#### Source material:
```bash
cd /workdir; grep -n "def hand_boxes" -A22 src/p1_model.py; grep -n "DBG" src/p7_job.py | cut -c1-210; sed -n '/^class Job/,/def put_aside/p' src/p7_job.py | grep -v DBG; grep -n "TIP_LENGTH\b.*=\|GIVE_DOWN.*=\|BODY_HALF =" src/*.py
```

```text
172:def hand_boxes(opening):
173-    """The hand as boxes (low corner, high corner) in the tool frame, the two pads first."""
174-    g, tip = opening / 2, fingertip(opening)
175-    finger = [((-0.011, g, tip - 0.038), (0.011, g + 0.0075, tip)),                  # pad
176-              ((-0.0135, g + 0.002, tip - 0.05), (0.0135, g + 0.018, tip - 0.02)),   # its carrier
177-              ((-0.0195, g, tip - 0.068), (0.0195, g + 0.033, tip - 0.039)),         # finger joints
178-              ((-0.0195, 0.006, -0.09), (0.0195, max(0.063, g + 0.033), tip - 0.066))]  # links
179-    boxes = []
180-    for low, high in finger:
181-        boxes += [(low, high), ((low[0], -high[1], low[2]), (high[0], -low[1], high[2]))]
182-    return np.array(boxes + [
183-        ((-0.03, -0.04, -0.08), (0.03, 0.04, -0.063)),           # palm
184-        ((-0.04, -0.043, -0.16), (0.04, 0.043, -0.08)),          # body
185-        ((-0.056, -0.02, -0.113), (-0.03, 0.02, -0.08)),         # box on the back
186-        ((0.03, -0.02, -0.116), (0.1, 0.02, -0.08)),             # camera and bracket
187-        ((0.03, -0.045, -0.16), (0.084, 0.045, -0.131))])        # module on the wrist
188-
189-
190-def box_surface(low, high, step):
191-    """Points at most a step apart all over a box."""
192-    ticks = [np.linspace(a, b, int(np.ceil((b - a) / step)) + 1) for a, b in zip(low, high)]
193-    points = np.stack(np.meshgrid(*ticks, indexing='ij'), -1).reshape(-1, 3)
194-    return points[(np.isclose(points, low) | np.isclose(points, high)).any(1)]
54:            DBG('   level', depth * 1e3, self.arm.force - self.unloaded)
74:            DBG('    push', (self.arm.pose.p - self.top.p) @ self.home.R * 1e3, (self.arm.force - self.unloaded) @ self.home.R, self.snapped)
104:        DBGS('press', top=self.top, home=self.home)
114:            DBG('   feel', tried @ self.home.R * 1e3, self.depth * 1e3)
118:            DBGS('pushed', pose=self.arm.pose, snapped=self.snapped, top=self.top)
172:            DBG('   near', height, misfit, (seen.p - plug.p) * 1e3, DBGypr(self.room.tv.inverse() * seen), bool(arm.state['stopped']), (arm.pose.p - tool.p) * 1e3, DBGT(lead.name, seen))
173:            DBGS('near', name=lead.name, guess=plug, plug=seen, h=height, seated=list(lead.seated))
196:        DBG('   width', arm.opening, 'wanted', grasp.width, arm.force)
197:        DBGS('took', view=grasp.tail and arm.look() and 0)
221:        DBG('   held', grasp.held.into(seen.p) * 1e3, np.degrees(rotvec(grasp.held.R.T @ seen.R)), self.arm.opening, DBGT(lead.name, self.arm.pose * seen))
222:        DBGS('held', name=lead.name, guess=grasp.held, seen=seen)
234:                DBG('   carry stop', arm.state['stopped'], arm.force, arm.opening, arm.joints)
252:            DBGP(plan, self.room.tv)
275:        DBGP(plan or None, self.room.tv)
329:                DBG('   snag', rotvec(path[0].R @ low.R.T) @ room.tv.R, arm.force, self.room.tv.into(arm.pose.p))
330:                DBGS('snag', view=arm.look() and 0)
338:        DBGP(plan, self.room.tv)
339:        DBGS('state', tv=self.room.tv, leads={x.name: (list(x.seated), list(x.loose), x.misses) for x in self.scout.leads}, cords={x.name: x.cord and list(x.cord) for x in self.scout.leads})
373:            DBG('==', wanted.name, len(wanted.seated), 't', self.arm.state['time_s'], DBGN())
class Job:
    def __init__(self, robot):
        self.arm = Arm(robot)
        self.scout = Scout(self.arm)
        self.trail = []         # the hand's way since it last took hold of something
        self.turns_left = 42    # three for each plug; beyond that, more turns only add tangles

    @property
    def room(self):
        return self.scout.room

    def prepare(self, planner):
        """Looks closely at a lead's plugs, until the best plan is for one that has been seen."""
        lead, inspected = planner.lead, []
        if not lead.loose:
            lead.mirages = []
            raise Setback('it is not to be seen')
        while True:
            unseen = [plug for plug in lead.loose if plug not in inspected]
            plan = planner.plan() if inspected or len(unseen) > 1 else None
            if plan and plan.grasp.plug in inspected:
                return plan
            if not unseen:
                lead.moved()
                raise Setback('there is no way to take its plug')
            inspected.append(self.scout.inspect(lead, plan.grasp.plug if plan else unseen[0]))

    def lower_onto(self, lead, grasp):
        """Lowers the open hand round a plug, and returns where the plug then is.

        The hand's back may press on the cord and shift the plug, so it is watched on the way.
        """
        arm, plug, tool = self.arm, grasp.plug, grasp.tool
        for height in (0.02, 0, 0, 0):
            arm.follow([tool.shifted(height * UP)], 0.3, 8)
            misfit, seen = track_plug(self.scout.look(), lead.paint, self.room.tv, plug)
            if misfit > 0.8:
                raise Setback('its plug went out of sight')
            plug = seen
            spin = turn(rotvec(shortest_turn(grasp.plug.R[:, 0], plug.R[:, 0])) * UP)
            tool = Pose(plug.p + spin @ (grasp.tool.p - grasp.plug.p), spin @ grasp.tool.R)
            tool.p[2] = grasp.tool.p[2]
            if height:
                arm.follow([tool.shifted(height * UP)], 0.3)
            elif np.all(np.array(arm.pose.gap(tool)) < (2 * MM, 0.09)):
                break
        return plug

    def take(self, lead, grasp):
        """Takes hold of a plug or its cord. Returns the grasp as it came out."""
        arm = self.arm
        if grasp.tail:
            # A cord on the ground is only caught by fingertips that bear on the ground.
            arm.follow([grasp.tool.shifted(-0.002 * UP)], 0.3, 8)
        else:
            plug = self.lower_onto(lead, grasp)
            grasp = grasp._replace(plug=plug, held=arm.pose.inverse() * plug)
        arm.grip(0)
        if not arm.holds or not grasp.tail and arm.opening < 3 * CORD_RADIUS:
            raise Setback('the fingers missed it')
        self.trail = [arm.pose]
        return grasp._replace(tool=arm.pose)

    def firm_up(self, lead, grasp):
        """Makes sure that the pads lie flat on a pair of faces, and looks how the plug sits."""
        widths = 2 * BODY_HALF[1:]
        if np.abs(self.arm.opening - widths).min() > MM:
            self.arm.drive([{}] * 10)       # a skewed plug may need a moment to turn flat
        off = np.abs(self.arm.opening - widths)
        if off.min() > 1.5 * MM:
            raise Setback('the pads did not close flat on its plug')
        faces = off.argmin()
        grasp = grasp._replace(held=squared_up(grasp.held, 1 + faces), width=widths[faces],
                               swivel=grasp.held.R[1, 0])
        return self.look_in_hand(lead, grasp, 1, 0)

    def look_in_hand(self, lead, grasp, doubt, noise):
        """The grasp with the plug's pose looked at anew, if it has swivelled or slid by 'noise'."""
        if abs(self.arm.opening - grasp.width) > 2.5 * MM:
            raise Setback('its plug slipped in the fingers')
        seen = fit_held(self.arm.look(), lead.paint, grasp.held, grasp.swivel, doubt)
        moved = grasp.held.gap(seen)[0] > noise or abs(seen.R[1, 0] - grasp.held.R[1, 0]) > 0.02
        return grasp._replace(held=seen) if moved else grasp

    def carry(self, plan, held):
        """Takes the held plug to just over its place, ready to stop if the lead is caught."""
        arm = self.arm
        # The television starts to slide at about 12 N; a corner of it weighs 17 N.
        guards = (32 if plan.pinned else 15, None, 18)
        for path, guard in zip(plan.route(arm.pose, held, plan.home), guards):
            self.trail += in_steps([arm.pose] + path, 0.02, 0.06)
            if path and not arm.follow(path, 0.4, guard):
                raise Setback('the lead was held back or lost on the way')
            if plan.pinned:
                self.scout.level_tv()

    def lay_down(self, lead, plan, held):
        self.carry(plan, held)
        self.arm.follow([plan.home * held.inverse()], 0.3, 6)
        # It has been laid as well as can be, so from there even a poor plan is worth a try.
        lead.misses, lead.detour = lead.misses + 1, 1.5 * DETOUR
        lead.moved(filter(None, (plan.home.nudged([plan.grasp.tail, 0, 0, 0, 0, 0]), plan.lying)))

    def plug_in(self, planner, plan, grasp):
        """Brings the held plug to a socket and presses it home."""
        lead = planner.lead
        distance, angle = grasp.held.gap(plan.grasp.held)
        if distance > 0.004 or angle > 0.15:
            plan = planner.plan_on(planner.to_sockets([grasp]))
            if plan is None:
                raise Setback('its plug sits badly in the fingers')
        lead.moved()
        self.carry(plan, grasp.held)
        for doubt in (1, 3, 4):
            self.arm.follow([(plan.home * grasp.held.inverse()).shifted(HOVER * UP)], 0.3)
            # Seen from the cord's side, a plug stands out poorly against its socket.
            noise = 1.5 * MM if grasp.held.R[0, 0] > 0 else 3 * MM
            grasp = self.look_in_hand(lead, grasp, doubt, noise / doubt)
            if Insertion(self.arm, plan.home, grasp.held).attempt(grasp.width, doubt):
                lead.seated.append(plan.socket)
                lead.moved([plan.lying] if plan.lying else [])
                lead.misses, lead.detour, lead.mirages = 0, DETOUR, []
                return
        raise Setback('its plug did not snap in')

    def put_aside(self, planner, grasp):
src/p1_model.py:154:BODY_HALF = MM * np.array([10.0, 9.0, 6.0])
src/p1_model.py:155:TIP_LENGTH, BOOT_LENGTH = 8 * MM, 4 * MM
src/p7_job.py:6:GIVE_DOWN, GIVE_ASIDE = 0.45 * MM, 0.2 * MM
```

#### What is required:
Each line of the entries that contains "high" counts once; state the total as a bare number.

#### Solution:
6